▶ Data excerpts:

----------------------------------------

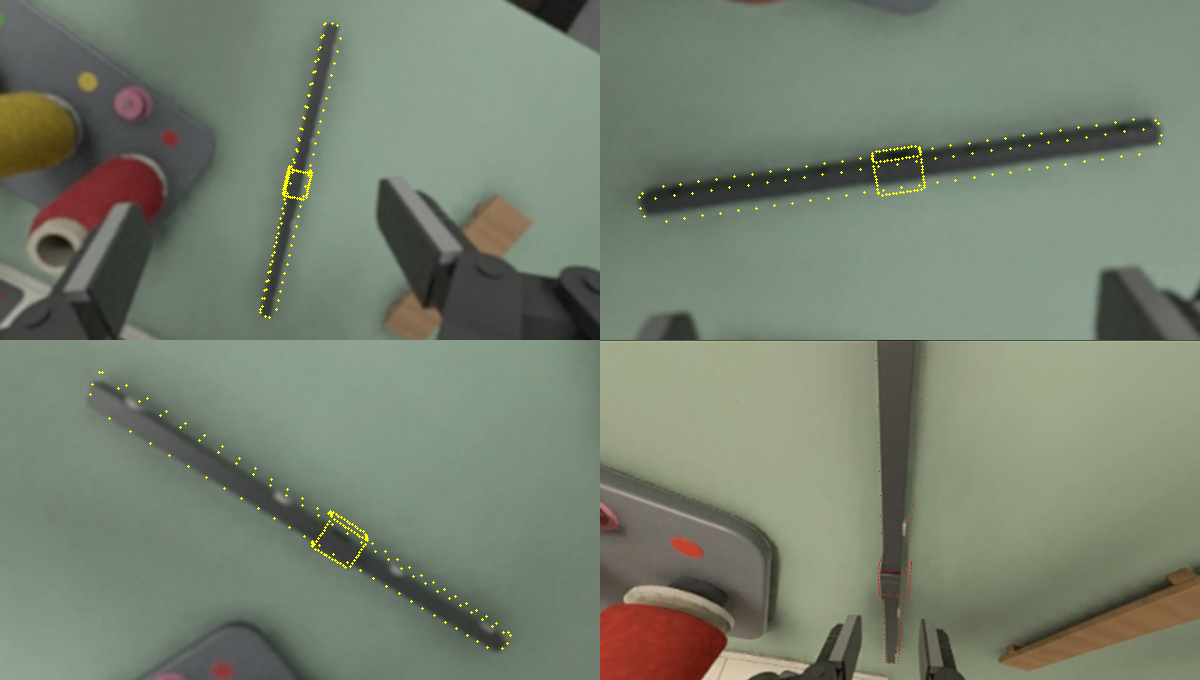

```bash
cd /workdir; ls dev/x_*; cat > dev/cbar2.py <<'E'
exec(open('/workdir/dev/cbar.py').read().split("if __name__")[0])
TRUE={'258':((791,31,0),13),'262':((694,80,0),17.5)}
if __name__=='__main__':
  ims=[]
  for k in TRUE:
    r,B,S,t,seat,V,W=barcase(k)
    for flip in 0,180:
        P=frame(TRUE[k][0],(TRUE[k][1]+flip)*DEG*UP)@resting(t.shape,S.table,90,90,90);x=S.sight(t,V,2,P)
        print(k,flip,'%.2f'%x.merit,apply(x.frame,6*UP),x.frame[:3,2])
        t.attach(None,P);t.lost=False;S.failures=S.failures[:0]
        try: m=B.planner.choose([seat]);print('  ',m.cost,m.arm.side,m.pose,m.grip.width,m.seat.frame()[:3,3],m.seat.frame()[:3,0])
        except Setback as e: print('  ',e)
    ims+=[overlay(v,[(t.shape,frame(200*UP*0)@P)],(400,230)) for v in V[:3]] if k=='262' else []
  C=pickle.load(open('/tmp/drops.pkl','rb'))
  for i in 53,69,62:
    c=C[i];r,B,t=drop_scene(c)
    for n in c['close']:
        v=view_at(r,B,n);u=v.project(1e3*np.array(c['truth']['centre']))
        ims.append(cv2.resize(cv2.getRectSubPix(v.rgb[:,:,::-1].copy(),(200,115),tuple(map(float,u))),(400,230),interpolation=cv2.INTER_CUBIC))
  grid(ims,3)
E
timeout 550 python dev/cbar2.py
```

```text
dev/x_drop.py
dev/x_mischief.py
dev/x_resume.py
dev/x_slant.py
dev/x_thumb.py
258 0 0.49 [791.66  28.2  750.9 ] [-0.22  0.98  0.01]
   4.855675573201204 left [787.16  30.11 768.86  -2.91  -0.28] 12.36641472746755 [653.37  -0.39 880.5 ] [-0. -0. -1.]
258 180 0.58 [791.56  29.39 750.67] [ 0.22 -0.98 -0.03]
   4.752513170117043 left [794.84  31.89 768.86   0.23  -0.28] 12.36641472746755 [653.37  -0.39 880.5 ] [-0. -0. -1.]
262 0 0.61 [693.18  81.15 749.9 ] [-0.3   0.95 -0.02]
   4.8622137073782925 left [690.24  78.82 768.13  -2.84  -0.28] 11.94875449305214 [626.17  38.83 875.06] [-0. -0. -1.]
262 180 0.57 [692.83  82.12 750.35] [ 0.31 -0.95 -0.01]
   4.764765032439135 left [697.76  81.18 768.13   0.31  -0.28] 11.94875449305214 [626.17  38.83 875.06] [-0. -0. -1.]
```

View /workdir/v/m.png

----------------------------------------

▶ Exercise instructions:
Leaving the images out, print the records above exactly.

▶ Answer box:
```bash
cd /workdir; ls dev/x_*; cat > dev/cbar2.py <<'E'
exec(open('/workdir/dev/cbar.py').read().split("if __name__")[0])
TRUE={'258':((791,31,0),13),'262':((694,80,0),17.5)}
if __name__=='__main__':
  ims=[]
  for k in TRUE:
    r,B,S,t,seat,V,W=barcase(k)
    for flip in 0,180:
        P=frame(TRUE[k][0],(TRUE[k][1]+flip)*DEG*UP)@resting(t.shape,S.table,90,90,90);x=S.sight(t,V,2,P)
        print(k,flip,'%.2f'%x.merit,apply(x.frame,6*UP),x.frame[:3,2])
        t.attach(None,P);t.lost=False;S.failures=S.failures[:0]
        try: m=B.planner.choose([seat]);print('  ',m.cost,m.arm.side,m.pose,m.grip.width,m.seat.frame()[:3,3],m.seat.frame()[:3,0])
        except Setback as e: print('  ',e)
    ims+=[overlay(v,[(t.shape,frame(200*UP*0)@P)],(400,230)) for v in V[:3]] if k=='262' else []
  C=pickle.load(open('/tmp/drops.pkl','rb'))
  for i in 53,69,62:
    c=C[i];r,B,t=drop_scene(c)
    for n in c['close']:
        v=view_at(r,B,n);u=v.project(1e3*np.array(c['truth']['centre']))
        ims.append(cv2.resize(cv2.getRectSubPix(v.rgb[:,:,::-1].copy(),(200,115),tuple(map(float,u))),(400,230),interpolation=cv2.INTER_CUBIC))
  grid(ims,3)
E
timeout 550 python dev/cbar2.py
```

```text
dev/x_drop.py
dev/x_mischief.py
dev/x_resume.py
dev/x_slant.py
dev/x_thumb.py
258 0 0.49 [791.66  28.2  750.9 ] [-0.22  0.98  0.01]
   4.855675573201204 left [787.16  30.11 768.86  -2.91  -0.28] 12.36641472746755 [653.37  -0.39 880.5 ] [-0. -0. -1.]
258 180 0.58 [791.56  29.39 750.67] [ 0.22 -0.98 -0.03]
   4.752513170117043 left [794.84  31.89 768.86   0.23  -0.28] 12.36641472746755 [653.37  -0.39 880.5 ] [-0. -0. -1.]
262 0 0.61 [693.18  81.15 749.9 ] [-0.3   0.95 -0.02]
   4.8622137073782925 left [690.24  78.82 768.13  -2.84  -0.28] 11.94875449305214 [626.17  38.83 875.06] [-0. -0. -1.]
262 180 0.57 [692.83  82.12 750.35] [ 0.31 -0.95 -0.01]
   4.764765032439135 left [697.76  81.18 768.13   0.31  -0.28] 11.94875449305214 [626.17  38.83 875.06] [-0. -0. -1.]
```

View /workdir/v/m.png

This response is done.